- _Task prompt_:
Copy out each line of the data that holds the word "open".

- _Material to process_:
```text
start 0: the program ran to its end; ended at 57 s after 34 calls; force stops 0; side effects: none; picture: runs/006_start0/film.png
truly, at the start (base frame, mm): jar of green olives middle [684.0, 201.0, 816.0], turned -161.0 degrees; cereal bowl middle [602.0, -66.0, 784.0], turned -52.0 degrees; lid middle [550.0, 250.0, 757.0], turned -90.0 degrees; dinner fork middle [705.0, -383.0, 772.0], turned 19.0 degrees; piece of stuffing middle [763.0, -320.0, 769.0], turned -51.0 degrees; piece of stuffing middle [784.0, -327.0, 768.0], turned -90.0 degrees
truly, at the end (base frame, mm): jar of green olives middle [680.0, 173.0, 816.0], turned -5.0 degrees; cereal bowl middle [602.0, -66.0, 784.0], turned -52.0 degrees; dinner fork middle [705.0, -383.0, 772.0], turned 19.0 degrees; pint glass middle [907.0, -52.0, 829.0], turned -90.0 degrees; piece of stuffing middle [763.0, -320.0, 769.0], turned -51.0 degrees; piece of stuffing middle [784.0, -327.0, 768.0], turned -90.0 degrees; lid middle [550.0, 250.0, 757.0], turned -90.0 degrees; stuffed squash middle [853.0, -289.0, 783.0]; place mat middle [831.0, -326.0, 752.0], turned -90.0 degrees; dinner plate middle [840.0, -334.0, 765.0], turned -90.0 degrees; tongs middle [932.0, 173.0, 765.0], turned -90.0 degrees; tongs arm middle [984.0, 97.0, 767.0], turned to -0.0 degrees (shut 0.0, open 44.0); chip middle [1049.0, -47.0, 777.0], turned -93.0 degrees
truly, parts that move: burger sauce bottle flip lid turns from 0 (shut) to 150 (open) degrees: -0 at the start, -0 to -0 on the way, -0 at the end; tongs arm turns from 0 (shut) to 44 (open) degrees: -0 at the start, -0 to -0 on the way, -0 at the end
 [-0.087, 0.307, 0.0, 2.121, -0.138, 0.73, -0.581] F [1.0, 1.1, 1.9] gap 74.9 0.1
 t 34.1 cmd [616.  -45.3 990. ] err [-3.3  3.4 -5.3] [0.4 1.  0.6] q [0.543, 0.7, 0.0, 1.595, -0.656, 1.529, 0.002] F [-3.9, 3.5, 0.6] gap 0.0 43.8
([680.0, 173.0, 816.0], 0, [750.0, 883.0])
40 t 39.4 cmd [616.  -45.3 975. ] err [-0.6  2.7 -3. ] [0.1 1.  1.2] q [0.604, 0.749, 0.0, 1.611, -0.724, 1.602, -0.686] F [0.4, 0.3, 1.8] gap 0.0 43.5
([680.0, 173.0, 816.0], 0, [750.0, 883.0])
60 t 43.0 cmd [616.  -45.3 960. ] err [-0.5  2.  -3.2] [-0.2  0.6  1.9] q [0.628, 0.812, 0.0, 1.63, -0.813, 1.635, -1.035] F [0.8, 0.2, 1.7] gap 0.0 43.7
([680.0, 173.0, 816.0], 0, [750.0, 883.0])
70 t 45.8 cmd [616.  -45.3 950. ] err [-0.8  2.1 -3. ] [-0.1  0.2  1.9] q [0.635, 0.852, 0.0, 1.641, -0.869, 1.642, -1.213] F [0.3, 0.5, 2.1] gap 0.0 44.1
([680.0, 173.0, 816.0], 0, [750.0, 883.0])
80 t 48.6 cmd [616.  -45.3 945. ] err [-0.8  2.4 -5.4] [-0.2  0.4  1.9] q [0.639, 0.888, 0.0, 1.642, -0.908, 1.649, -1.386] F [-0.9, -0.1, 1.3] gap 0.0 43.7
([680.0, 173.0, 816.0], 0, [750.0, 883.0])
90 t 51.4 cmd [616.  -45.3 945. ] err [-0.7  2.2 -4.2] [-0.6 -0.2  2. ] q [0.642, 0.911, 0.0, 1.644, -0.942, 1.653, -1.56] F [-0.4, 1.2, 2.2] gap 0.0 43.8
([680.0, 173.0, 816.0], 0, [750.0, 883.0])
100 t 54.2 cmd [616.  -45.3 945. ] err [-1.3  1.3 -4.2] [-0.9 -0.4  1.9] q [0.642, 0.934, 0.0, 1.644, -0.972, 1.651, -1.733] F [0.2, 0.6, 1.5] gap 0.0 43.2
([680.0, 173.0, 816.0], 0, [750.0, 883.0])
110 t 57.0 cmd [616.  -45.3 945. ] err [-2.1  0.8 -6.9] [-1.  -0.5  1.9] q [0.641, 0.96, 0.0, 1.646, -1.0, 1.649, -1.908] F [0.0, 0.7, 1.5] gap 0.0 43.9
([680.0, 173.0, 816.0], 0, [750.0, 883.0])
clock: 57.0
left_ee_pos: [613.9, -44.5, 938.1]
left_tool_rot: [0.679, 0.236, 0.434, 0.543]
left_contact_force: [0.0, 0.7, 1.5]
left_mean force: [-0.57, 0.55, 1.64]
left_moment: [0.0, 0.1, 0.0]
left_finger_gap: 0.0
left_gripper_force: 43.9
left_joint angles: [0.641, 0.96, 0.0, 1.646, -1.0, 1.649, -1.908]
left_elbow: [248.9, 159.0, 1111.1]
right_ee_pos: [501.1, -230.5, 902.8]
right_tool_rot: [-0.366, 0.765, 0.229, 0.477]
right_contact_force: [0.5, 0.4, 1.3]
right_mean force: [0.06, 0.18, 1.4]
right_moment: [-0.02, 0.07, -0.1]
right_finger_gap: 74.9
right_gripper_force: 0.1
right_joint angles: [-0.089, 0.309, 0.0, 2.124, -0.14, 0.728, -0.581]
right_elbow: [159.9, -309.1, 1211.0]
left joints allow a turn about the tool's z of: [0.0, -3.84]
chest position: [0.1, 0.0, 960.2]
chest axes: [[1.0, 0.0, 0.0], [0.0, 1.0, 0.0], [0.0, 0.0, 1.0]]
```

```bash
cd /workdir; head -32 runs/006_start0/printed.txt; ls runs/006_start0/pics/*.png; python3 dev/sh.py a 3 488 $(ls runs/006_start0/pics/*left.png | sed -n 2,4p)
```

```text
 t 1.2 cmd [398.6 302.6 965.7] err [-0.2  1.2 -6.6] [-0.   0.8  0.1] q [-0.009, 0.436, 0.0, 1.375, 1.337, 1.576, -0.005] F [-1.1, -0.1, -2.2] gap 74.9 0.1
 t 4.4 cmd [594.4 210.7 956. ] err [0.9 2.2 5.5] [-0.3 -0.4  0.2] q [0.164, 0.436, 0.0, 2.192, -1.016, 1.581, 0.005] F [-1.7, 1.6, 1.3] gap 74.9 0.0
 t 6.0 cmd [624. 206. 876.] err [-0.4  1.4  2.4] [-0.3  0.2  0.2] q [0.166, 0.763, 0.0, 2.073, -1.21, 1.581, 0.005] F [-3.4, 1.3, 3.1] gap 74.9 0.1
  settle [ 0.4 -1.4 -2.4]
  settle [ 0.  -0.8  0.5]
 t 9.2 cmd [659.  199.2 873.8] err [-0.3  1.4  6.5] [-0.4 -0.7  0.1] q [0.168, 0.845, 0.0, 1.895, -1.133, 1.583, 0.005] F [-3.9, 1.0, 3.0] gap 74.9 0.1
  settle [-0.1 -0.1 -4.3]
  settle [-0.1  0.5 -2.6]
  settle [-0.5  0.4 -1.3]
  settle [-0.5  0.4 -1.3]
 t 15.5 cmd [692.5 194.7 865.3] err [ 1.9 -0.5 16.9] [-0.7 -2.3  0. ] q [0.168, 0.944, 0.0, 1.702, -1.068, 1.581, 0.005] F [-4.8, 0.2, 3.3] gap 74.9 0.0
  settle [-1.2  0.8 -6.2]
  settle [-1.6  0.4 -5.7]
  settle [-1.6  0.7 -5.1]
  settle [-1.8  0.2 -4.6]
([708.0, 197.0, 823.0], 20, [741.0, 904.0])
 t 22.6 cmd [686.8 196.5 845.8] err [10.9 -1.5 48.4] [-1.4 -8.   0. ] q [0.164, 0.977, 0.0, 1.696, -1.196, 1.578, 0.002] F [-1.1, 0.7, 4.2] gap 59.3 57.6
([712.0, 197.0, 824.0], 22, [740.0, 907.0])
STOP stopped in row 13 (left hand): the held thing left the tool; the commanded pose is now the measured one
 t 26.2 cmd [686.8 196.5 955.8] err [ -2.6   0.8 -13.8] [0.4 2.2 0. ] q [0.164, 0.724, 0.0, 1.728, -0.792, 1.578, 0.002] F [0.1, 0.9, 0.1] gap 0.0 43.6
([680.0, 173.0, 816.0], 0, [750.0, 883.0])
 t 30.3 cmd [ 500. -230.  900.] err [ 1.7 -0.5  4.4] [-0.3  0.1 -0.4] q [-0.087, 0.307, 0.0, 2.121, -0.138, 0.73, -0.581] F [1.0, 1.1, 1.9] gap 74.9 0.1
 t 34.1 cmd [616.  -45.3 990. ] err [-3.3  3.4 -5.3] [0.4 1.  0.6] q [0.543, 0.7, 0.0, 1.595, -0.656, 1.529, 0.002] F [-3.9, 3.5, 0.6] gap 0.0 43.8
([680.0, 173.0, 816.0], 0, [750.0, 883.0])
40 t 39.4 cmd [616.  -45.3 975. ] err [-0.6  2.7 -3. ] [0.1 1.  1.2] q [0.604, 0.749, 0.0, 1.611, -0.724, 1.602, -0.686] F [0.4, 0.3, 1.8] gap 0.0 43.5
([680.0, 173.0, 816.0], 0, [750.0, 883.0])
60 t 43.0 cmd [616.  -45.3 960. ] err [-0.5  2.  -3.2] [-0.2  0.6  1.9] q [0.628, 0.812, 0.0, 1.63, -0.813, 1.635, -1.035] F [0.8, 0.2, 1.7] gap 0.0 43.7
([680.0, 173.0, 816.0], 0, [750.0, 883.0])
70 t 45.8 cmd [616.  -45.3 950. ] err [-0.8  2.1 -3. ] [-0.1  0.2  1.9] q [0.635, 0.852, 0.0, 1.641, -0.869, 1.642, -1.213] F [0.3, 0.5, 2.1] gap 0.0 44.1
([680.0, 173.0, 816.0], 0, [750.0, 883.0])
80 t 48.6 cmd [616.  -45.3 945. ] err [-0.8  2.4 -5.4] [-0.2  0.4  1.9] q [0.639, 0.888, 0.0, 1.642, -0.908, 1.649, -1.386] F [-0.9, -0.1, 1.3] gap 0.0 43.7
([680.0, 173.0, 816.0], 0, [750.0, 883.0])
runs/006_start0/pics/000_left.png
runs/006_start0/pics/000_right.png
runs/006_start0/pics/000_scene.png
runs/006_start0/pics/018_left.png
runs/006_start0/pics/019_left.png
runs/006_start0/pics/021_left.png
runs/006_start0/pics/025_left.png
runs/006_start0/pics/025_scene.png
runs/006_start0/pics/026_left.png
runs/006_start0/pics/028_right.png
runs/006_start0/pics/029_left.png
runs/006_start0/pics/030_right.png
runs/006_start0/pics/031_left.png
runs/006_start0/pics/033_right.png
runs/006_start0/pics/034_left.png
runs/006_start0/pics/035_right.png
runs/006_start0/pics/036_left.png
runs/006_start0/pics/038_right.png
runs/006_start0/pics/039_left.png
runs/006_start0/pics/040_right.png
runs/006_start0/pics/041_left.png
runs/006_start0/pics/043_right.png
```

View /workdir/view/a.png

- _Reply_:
truly, at the end (base frame, mm): jar of green olives middle [680.0, 173.0, 816.0], turned -5.0 degrees; cereal bowl middle [602.0, -66.0, 784.0], turned -52.0 degrees; dinner fork middle [705.0, -383.0, 772.0], turned 19.0 degrees; pint glass middle [907.0, -52.0, 829.0], turned -90.0 degrees; piece of stuffing middle [763.0, -320.0, 769.0], turned -51.0 degrees; piece of stuffing middle [784.0, -327.0, 768.0], turned -90.0 degrees; lid middle [550.0, 250.0, 757.0], turned -90.0 degrees; stuffed squash middle [853.0, -289.0, 783.0]; place mat middle [831.0, -326.0, 752.0], turned -90.0 degrees; dinner plate middle [840.0, -334.0, 765.0], turned -90.0 degrees; tongs middle [932.0, 173.0, 765.0], turned -90.0 degrees; tongs arm middle [984.0, 97.0, 767.0], turned to -0.0 degrees (shut 0.0, open 44.0); chip middle [1049.0, -47.0, 777.0], turned -93.0 degrees
truly, parts that move: burger sauce bottle flip lid turns from 0 (shut) to 150 (open) degrees: -0 at the start, -0 to -0 on the way, -0 at the end; tongs arm turns from 0 (shut) to 44 (open) degrees: -0 at the start, -0 to -0 on the way, -0 at the end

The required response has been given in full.